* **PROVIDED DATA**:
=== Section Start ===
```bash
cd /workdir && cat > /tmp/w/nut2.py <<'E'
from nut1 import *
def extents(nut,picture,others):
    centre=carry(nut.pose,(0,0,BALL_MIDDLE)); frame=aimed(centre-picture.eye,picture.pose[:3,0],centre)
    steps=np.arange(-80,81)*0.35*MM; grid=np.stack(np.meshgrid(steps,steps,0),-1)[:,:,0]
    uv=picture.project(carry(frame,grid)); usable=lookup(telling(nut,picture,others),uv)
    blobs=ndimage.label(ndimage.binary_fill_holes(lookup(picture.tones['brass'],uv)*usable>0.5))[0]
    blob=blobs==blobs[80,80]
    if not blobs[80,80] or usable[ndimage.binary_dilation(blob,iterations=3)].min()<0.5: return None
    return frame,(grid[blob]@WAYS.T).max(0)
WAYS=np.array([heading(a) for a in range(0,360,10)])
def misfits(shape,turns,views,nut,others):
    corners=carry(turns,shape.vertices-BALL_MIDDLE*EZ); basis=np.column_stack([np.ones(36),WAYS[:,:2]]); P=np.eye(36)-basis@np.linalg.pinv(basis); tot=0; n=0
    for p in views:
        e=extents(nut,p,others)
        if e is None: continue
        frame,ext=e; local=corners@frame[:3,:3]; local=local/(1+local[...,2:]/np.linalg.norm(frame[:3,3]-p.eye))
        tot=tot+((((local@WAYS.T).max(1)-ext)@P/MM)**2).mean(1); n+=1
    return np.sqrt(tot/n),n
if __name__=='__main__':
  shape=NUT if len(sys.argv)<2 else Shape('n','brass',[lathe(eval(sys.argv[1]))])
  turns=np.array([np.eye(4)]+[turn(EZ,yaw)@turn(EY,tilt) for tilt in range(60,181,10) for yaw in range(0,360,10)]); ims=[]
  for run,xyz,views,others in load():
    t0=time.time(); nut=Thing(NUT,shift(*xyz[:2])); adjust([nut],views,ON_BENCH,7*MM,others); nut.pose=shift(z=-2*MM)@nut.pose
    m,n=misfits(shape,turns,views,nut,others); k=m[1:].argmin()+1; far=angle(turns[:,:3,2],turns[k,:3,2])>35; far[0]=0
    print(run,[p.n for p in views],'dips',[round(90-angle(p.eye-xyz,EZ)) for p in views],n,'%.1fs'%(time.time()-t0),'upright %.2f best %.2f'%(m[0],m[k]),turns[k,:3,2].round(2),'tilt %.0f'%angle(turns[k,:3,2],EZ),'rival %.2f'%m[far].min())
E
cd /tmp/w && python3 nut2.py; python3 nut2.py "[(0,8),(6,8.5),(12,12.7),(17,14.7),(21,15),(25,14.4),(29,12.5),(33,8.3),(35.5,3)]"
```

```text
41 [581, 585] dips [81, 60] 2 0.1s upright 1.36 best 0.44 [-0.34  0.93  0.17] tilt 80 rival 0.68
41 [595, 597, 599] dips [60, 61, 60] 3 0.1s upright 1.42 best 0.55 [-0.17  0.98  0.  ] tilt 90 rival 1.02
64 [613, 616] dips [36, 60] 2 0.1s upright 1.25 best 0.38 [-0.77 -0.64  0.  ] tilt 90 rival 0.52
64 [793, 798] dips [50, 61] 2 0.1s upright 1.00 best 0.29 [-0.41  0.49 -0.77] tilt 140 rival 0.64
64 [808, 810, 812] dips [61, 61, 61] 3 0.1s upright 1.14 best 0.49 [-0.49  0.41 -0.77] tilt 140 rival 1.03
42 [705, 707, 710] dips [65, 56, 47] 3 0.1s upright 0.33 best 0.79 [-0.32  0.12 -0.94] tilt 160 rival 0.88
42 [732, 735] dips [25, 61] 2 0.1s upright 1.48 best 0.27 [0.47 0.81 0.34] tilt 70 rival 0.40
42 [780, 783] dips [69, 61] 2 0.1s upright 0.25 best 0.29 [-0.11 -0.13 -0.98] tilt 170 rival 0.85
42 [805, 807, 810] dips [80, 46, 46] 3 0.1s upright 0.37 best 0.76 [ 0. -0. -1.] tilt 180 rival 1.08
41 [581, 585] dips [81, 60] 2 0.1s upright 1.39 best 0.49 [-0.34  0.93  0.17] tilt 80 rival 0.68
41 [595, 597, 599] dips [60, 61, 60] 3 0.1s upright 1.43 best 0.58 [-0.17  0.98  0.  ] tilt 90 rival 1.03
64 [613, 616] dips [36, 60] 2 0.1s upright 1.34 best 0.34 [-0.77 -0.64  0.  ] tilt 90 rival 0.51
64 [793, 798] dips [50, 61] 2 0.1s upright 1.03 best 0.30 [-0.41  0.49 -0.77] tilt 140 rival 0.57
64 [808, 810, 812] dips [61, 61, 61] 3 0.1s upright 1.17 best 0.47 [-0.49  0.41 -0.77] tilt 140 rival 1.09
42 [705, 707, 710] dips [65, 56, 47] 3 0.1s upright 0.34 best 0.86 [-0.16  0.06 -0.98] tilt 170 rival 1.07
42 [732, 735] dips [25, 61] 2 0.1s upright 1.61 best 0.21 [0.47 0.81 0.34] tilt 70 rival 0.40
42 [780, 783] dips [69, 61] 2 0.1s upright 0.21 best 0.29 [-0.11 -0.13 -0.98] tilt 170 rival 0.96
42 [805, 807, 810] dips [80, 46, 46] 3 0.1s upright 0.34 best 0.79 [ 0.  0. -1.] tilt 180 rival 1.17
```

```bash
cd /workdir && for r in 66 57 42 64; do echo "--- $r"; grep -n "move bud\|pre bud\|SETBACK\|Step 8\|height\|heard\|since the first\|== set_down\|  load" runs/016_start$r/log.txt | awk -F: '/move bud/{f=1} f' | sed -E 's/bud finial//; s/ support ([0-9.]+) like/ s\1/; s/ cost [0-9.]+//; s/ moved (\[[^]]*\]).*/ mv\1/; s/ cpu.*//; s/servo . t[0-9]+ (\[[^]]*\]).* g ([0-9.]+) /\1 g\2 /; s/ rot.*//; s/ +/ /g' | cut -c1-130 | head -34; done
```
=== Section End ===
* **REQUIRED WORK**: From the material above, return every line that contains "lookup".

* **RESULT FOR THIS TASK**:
    uv=picture.project(carry(frame,grid)); usable=lookup(telling(nut,picture,others),uv)
    blobs=ndimage.label(ndimage.binary_fill_holes(lookup(picture.tones['brass'],uv)*usable>0.5))[0]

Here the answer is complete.